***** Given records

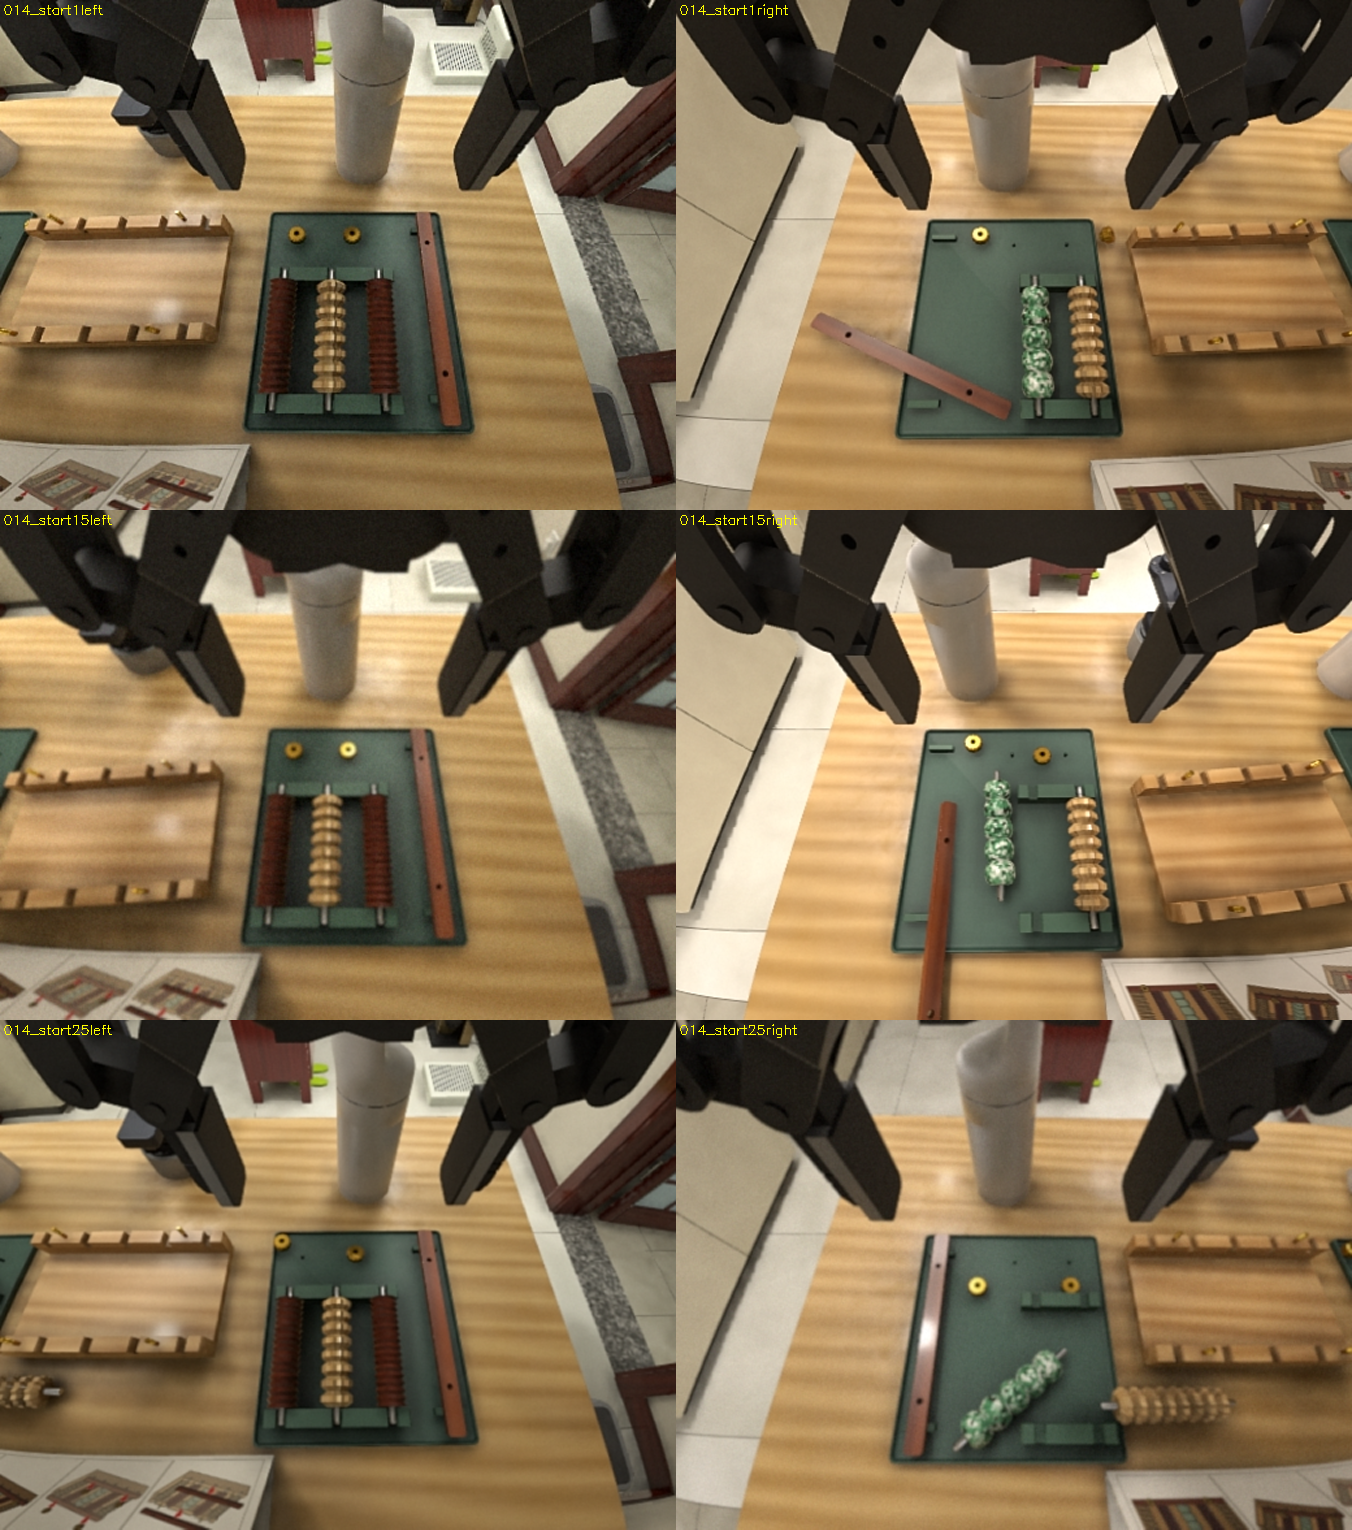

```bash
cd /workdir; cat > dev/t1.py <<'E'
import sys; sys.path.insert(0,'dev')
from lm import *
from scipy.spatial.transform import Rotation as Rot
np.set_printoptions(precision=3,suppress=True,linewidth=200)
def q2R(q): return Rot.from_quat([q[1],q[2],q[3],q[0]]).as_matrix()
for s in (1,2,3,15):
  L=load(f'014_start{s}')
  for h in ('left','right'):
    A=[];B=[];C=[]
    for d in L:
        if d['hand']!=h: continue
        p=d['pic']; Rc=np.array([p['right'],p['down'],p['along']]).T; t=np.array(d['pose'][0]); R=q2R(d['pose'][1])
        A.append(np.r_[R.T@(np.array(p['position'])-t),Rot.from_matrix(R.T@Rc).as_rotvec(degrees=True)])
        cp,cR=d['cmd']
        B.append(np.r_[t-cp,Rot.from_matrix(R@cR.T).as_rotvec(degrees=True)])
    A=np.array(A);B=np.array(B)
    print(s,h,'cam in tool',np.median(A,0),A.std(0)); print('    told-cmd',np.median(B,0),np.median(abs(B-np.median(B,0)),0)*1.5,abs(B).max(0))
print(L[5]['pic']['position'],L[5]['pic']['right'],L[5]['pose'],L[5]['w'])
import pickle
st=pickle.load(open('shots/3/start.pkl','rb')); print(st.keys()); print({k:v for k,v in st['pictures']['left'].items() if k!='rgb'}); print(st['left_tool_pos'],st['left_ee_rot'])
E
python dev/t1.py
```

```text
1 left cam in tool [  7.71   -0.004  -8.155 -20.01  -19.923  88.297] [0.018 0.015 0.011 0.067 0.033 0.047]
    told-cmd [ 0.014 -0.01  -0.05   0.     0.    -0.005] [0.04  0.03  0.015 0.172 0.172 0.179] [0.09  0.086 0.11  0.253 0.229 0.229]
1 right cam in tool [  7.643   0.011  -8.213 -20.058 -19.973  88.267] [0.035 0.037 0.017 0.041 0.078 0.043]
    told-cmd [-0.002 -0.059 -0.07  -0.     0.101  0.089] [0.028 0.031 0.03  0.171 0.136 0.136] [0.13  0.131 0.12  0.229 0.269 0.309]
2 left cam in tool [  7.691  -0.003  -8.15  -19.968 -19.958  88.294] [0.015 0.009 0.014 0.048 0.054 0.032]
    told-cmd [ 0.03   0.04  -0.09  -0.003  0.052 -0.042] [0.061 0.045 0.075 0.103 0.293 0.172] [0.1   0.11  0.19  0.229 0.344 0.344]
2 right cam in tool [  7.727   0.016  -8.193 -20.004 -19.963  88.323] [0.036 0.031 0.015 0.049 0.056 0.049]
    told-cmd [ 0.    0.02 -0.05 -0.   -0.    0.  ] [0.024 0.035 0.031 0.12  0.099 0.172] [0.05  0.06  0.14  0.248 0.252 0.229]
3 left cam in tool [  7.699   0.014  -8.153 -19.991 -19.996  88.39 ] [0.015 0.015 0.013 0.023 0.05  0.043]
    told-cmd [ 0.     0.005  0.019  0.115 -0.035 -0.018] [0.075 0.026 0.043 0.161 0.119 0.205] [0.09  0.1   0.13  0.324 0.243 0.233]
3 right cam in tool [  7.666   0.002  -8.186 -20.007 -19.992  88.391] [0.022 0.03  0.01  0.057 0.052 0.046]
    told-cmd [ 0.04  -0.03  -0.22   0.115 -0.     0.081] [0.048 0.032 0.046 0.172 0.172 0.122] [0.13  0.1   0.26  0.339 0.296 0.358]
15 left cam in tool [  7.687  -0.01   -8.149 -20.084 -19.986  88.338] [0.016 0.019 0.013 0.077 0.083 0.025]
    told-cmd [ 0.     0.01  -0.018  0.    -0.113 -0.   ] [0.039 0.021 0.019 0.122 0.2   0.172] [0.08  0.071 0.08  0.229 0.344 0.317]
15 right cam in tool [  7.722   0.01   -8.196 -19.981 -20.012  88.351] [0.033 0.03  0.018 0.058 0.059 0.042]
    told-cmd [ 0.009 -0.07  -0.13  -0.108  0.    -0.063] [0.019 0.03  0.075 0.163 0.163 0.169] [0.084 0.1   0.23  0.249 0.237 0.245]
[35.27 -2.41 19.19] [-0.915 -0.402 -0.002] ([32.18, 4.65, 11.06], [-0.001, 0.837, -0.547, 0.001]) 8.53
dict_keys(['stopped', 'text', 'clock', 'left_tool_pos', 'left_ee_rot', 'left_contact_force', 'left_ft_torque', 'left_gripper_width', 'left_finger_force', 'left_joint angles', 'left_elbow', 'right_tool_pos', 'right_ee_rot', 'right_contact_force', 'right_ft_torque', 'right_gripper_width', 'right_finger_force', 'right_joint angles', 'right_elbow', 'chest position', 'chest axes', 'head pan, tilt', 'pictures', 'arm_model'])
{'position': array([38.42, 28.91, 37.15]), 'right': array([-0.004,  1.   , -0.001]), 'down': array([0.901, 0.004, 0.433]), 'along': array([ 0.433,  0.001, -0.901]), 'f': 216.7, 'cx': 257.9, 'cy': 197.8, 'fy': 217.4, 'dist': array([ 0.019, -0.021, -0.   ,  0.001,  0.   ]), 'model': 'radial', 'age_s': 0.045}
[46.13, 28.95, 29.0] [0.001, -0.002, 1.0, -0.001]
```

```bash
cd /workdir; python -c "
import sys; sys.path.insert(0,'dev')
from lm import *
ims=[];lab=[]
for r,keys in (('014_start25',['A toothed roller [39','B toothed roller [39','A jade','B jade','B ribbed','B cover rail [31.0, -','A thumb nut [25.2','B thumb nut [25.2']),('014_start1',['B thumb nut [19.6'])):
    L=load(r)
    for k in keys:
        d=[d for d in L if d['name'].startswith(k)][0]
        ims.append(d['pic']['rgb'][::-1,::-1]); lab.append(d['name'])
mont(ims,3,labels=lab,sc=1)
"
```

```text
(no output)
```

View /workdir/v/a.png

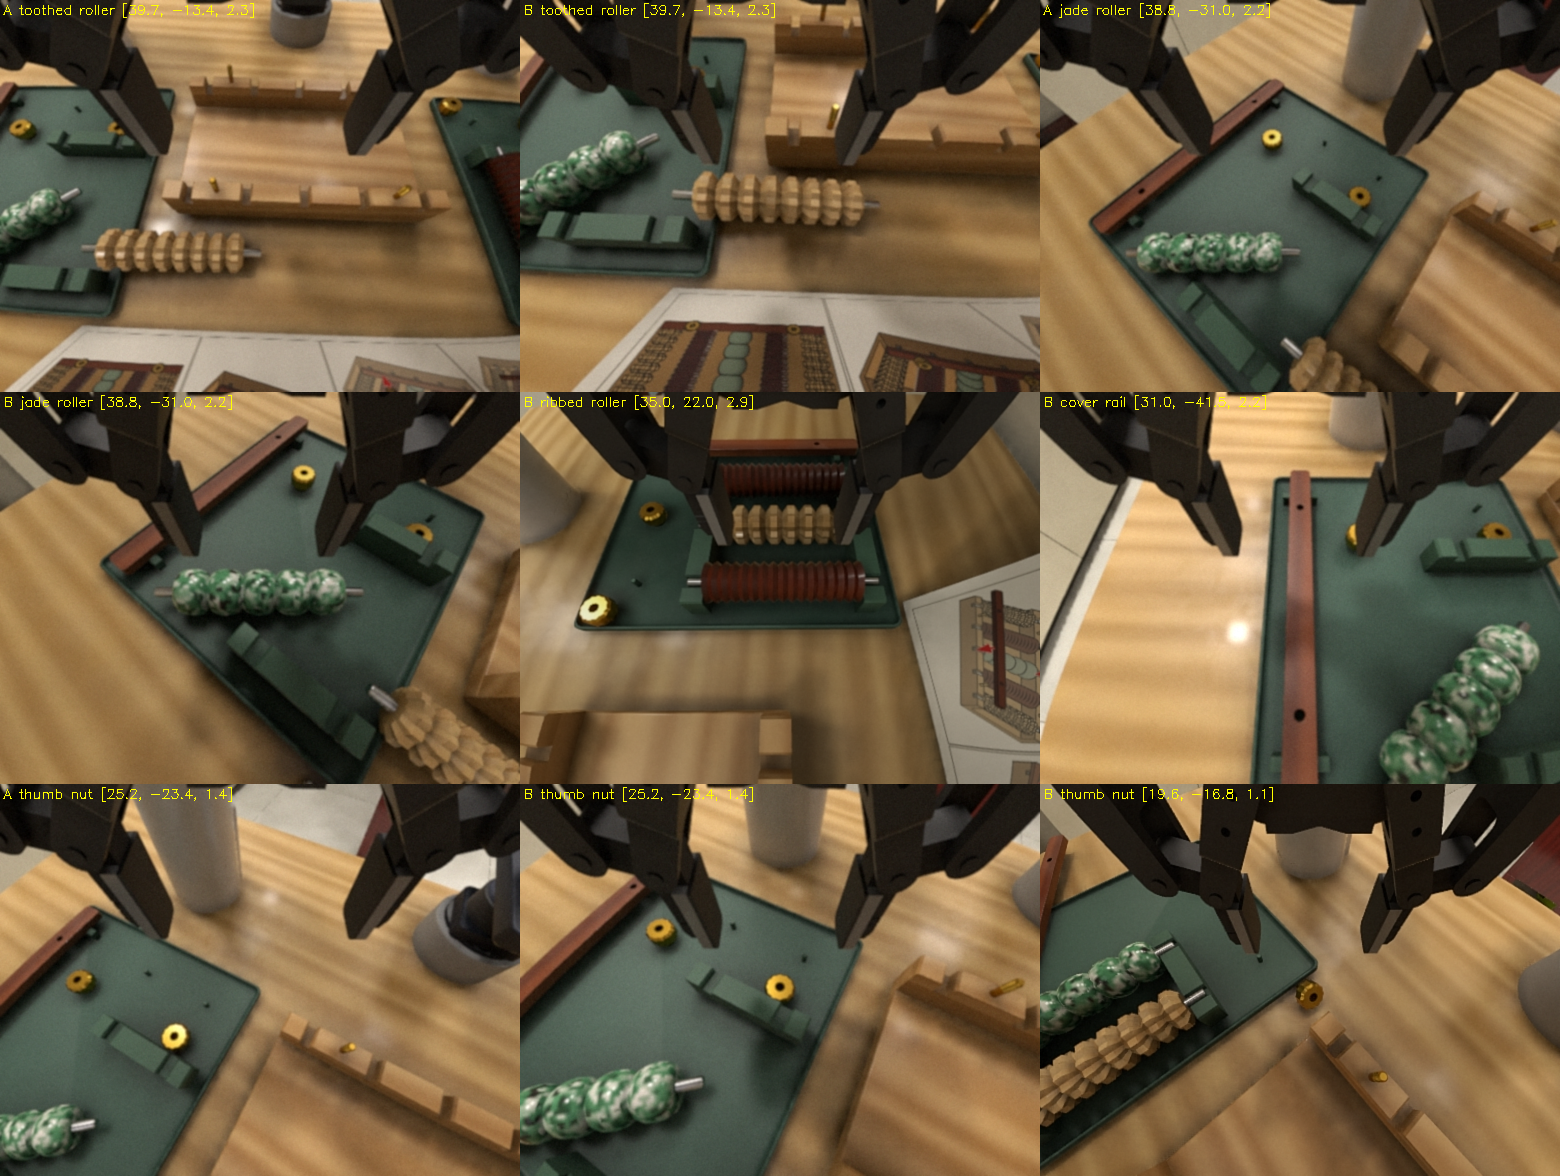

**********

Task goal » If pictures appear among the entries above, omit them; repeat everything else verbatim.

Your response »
```bash
cd /workdir; cat > dev/t1.py <<'E'
import sys; sys.path.insert(0,'dev')
from lm import *
from scipy.spatial.transform import Rotation as Rot
np.set_printoptions(precision=3,suppress=True,linewidth=200)
def q2R(q): return Rot.from_quat([q[1],q[2],q[3],q[0]]).as_matrix()
for s in (1,2,3,15):
  L=load(f'014_start{s}')
  for h in ('left','right'):
    A=[];B=[];C=[]
    for d in L:
        if d['hand']!=h: continue
        p=d['pic']; Rc=np.array([p['right'],p['down'],p['along']]).T; t=np.array(d['pose'][0]); R=q2R(d['pose'][1])
        A.append(np.r_[R.T@(np.array(p['position'])-t),Rot.from_matrix(R.T@Rc).as_rotvec(degrees=True)])
        cp,cR=d['cmd']
        B.append(np.r_[t-cp,Rot.from_matrix(R@cR.T).as_rotvec(degrees=True)])
    A=np.array(A);B=np.array(B)
    print(s,h,'cam in tool',np.median(A,0),A.std(0)); print('    told-cmd',np.median(B,0),np.median(abs(B-np.median(B,0)),0)*1.5,abs(B).max(0))
print(L[5]['pic']['position'],L[5]['pic']['right'],L[5]['pose'],L[5]['w'])
import pickle
st=pickle.load(open('shots/3/start.pkl','rb')); print(st.keys()); print({k:v for k,v in st['pictures']['left'].items() if k!='rgb'}); print(st['left_tool_pos'],st['left_ee_rot'])
E
python dev/t1.py
```

```text
1 left cam in tool [  7.71   -0.004  -8.155 -20.01  -19.923  88.297] [0.018 0.015 0.011 0.067 0.033 0.047]
    told-cmd [ 0.014 -0.01  -0.05   0.     0.    -0.005] [0.04  0.03  0.015 0.172 0.172 0.179] [0.09  0.086 0.11  0.253 0.229 0.229]
1 right cam in tool [  7.643   0.011  -8.213 -20.058 -19.973  88.267] [0.035 0.037 0.017 0.041 0.078 0.043]
    told-cmd [-0.002 -0.059 -0.07  -0.     0.101  0.089] [0.028 0.031 0.03  0.171 0.136 0.136] [0.13  0.131 0.12  0.229 0.269 0.309]
2 left cam in tool [  7.691  -0.003  -8.15  -19.968 -19.958  88.294] [0.015 0.009 0.014 0.048 0.054 0.032]
    told-cmd [ 0.03   0.04  -0.09  -0.003  0.052 -0.042] [0.061 0.045 0.075 0.103 0.293 0.172] [0.1   0.11  0.19  0.229 0.344 0.344]
2 right cam in tool [  7.727   0.016  -8.193 -20.004 -19.963  88.323] [0.036 0.031 0.015 0.049 0.056 0.049]
    told-cmd [ 0.    0.02 -0.05 -0.   -0.    0.  ] [0.024 0.035 0.031 0.12  0.099 0.172] [0.05  0.06  0.14  0.248 0.252 0.229]
3 left cam in tool [  7.699   0.014  -8.153 -19.991 -19.996  88.39 ] [0.015 0.015 0.013 0.023 0.05  0.043]
    told-cmd [ 0.     0.005  0.019  0.115 -0.035 -0.018] [0.075 0.026 0.043 0.161 0.119 0.205] [0.09  0.1   0.13  0.324 0.243 0.233]
3 right cam in tool [  7.666   0.002  -8.186 -20.007 -19.992  88.391] [0.022 0.03  0.01  0.057 0.052 0.046]
    told-cmd [ 0.04  -0.03  -0.22   0.115 -0.     0.081] [0.048 0.032 0.046 0.172 0.172 0.122] [0.13  0.1   0.26  0.339 0.296 0.358]
15 left cam in tool [  7.687  -0.01   -8.149 -20.084 -19.986  88.338] [0.016 0.019 0.013 0.077 0.083 0.025]
    told-cmd [ 0.     0.01  -0.018  0.    -0.113 -0.   ] [0.039 0.021 0.019 0.122 0.2   0.172] [0.08  0.071 0.08  0.229 0.344 0.317]
15 right cam in tool [  7.722   0.01   -8.196 -19.981 -20.012  88.351] [0.033 0.03  0.018 0.058 0.059 0.042]
    told-cmd [ 0.009 -0.07  -0.13  -0.108  0.    -0.063] [0.019 0.03  0.075 0.163 0.163 0.169] [0.084 0.1   0.23  0.249 0.237 0.245]
[35.27 -2.41 19.19] [-0.915 -0.402 -0.002] ([32.18, 4.65, 11.06], [-0.001, 0.837, -0.547, 0.001]) 8.53
dict_keys(['stopped', 'text', 'clock', 'left_tool_pos', 'left_ee_rot', 'left_contact_force', 'left_ft_torque', 'left_gripper_width', 'left_finger_force', 'left_joint angles', 'left_elbow', 'right_tool_pos', 'right_ee_rot', 'right_contact_force', 'right_ft_torque', 'right_gripper_width', 'right_finger_force', 'right_joint angles', 'right_elbow', 'chest position', 'chest axes', 'head pan, tilt', 'pictures', 'arm_model'])
{'position': array([38.42, 28.91, 37.15]), 'right': array([-0.004,  1.   , -0.001]), 'down': array([0.901, 0.004, 0.433]), 'along': array([ 0.433,  0.001, -0.901]), 'f': 216.7, 'cx': 257.9, 'cy': 197.8, 'fy': 217.4, 'dist': array([ 0.019, -0.021, -0.   ,  0.001,  0.   ]), 'model': 'radial', 'age_s': 0.045}
[46.13, 28.95, 29.0] [0.001, -0.002, 1.0, -0.001]
```

```bash
cd /workdir; python -c "
import sys; sys.path.insert(0,'dev')
from lm import *
ims=[];lab=[]
for r,keys in (('014_start25',['A toothed roller [39','B toothed roller [39','A jade','B jade','B ribbed','B cover rail [31.0, -','A thumb nut [25.2','B thumb nut [25.2']),('014_start1',['B thumb nut [19.6'])):
    L=load(r)
    for k in keys:
        d=[d for d in L if d['name'].startswith(k)][0]
        ims.append(d['pic']['rgb'][::-1,::-1]); lab.append(d['name'])
mont(ims,3,labels=lab,sc=1)
"
```

```text
(no output)
```

View /workdir/v/a.png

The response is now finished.